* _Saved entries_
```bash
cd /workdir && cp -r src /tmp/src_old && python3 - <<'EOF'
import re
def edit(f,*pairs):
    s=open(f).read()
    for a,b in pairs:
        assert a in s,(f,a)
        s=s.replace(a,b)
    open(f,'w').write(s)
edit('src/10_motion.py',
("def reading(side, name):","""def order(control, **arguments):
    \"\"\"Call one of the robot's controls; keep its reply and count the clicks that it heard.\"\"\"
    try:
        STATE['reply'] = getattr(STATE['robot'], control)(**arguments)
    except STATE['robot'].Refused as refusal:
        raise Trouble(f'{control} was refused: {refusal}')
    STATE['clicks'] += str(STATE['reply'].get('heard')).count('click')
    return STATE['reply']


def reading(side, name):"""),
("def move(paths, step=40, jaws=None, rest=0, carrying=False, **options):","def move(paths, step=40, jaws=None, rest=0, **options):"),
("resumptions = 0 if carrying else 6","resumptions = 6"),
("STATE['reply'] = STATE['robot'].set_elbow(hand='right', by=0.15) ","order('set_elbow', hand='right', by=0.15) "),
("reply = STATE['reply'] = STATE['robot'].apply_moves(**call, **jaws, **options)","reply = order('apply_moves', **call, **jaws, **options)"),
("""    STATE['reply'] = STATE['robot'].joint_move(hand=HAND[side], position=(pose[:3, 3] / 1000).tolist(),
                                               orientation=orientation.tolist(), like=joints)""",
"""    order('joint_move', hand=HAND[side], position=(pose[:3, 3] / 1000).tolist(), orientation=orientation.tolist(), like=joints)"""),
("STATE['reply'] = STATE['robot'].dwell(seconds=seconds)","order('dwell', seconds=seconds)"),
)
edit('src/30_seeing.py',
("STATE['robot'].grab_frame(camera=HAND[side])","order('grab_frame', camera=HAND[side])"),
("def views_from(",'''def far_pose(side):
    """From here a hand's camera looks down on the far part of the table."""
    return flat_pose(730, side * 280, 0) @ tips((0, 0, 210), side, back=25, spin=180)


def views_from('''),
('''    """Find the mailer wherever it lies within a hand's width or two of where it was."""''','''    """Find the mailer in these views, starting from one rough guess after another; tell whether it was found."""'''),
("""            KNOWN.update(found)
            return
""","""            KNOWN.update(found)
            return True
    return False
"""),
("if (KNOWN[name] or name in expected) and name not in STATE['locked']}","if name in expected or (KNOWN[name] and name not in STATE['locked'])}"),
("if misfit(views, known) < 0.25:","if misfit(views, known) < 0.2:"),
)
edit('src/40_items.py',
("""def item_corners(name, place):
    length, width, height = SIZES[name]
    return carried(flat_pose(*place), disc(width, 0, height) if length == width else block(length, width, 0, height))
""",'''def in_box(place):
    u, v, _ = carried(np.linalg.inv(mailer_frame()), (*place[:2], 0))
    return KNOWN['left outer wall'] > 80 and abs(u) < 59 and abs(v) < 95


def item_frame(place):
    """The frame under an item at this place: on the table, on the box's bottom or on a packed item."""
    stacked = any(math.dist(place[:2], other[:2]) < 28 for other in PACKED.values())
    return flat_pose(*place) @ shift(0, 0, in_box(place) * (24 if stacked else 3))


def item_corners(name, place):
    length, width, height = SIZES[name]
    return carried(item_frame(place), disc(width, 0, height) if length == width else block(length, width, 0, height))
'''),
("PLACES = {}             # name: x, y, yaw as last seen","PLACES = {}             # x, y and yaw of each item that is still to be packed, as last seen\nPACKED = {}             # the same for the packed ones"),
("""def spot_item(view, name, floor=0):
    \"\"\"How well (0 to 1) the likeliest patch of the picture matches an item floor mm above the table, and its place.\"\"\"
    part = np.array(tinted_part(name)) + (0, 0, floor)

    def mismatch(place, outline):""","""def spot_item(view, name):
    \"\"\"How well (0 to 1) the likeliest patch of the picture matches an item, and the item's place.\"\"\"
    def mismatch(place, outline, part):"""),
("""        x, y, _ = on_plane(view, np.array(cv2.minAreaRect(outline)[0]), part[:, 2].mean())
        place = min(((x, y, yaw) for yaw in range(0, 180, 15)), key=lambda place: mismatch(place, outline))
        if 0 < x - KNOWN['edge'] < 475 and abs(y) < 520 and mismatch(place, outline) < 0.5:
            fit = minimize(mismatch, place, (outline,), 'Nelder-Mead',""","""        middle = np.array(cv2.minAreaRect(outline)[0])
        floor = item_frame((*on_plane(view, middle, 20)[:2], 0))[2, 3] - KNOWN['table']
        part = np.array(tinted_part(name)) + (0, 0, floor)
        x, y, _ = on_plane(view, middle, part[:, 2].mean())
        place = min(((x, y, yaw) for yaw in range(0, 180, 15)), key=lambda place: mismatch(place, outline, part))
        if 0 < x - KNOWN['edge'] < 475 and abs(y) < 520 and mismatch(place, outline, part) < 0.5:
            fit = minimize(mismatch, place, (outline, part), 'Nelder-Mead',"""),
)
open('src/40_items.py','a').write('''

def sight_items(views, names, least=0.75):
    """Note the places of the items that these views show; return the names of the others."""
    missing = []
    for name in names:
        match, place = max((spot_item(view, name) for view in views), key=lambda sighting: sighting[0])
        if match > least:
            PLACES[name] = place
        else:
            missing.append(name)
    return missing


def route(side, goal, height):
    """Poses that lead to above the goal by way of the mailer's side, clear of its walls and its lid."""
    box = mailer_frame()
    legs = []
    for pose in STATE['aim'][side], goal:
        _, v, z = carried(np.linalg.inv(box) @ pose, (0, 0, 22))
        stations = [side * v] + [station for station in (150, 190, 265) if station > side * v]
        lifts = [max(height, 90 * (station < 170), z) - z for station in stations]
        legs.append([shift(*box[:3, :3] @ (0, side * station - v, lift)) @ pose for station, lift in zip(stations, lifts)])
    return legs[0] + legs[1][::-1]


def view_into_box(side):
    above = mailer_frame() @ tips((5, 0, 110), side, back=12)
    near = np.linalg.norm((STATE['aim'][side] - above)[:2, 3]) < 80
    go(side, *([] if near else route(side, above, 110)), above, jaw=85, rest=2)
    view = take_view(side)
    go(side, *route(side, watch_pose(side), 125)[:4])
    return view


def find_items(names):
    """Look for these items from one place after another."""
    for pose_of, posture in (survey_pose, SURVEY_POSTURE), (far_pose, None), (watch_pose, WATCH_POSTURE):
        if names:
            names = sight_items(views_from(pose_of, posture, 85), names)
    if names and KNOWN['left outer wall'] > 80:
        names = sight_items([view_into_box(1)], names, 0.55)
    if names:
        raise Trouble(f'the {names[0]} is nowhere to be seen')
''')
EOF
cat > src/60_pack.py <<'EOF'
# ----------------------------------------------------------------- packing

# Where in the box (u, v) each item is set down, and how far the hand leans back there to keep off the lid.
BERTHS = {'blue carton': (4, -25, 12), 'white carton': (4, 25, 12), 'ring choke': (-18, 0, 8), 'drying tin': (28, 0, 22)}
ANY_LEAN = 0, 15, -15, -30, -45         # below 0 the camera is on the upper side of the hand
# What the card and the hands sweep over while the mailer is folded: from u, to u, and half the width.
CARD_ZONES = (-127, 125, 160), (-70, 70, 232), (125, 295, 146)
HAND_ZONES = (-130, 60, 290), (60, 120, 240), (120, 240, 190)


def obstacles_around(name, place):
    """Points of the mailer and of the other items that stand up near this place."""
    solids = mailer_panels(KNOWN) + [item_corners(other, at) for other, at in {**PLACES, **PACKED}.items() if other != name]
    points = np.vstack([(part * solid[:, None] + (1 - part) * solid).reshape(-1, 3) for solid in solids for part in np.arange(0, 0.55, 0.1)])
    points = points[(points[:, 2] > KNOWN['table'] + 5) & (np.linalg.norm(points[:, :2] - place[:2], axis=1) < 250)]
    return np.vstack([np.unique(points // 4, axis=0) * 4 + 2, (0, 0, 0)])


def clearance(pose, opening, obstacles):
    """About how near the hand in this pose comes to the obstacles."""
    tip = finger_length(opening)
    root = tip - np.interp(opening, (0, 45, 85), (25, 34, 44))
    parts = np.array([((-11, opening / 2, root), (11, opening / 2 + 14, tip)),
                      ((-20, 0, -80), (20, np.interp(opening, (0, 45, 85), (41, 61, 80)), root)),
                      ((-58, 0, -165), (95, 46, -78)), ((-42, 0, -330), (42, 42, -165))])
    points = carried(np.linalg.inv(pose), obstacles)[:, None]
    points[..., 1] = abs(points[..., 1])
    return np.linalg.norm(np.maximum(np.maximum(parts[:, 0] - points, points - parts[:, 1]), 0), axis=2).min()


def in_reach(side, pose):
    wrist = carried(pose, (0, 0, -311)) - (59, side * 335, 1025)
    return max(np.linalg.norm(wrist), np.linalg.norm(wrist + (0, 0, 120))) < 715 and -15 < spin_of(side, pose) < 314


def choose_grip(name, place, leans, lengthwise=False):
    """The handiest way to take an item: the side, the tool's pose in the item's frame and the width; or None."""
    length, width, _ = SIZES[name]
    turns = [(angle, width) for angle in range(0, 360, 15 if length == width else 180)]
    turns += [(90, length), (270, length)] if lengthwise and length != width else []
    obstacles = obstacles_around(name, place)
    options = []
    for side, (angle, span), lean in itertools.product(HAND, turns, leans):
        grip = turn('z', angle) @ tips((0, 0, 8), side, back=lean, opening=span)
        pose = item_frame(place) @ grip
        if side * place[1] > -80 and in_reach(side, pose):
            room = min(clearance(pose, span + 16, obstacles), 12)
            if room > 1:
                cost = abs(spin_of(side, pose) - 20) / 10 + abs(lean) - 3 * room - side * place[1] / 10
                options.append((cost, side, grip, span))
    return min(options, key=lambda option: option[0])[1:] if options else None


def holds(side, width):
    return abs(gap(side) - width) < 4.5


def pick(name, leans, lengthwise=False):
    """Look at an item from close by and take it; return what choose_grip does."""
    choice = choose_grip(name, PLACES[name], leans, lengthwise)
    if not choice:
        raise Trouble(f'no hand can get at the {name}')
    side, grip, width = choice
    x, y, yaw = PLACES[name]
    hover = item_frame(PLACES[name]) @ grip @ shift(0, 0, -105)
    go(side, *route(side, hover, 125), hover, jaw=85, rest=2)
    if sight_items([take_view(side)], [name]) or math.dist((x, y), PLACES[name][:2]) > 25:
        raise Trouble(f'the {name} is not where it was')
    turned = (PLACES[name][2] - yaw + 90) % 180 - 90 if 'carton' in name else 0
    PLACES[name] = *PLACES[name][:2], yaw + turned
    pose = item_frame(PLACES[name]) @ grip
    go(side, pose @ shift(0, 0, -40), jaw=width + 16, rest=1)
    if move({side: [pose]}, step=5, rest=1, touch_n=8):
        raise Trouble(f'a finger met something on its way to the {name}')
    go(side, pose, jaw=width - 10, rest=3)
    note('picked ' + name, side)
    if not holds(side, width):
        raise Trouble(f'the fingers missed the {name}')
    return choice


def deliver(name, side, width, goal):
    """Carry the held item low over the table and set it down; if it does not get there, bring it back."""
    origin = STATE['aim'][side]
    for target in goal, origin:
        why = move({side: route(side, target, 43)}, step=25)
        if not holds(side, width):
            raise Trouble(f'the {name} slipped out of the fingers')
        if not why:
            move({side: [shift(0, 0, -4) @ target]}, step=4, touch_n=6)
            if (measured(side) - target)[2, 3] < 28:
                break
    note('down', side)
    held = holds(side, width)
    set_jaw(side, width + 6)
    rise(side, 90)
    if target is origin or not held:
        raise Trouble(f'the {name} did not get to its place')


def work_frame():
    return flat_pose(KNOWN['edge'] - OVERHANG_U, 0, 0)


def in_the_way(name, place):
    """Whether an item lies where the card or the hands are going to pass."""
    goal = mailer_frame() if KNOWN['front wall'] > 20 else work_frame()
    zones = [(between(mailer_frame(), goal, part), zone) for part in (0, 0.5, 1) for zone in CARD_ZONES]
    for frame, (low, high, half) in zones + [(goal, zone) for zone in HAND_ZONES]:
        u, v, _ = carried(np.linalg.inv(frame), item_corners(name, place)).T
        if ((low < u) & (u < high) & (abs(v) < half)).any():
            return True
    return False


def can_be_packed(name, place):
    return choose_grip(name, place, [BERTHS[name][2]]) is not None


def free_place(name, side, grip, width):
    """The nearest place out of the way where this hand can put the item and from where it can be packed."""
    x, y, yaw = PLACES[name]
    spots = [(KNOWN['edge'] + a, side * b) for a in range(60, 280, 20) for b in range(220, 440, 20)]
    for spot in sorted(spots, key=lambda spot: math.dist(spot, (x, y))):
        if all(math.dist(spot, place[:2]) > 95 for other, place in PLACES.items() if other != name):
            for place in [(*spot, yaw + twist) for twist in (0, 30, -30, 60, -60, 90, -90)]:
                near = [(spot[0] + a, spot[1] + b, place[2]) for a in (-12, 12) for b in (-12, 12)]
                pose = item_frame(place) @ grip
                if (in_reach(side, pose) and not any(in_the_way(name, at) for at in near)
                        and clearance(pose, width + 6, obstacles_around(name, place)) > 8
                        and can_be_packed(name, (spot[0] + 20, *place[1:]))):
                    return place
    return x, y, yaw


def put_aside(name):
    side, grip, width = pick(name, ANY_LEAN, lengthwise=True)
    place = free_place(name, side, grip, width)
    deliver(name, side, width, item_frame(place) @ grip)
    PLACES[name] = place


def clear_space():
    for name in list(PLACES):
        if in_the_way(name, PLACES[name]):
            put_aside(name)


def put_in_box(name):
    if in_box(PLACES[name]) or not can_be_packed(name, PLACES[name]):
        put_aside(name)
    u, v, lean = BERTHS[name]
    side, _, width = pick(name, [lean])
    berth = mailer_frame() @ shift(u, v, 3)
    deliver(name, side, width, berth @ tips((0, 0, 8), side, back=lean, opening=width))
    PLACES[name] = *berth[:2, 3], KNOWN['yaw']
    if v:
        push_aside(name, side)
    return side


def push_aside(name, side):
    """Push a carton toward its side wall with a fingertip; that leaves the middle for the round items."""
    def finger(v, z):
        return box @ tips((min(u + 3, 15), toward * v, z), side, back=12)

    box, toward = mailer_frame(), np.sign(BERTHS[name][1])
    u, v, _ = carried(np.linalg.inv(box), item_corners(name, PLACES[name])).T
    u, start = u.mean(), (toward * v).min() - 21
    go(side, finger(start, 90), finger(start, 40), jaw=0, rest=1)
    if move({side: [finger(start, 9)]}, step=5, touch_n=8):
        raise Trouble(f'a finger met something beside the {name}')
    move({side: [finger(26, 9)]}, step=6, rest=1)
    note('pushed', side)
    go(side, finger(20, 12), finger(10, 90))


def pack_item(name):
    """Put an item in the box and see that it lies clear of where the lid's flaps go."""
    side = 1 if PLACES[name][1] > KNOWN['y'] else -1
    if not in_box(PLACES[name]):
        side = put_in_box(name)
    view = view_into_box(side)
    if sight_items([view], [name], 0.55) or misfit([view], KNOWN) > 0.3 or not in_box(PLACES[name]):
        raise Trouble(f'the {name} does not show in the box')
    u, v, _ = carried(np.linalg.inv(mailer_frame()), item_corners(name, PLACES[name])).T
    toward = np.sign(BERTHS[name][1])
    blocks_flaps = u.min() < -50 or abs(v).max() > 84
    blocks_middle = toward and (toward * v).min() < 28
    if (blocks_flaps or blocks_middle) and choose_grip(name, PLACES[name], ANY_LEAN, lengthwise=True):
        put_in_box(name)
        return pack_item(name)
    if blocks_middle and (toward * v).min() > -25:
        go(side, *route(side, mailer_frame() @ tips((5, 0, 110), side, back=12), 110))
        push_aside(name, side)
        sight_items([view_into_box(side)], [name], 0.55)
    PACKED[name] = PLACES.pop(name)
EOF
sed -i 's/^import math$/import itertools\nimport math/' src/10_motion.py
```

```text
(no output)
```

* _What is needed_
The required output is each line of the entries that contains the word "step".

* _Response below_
("def move(paths, step=40, jaws=None, rest=0, carrying=False, **options):","def move(paths, step=40, jaws=None, rest=0, **options):"),
    if move({side: [pose]}, step=5, rest=1, touch_n=8):
        why = move({side: route(side, target, 43)}, step=25)
            move({side: [shift(0, 0, -4) @ target]}, step=4, touch_n=6)
    if move({side: [finger(start, 9)]}, step=5, touch_n=8):
    move({side: [finger(26, 9)]}, step=6, rest=1)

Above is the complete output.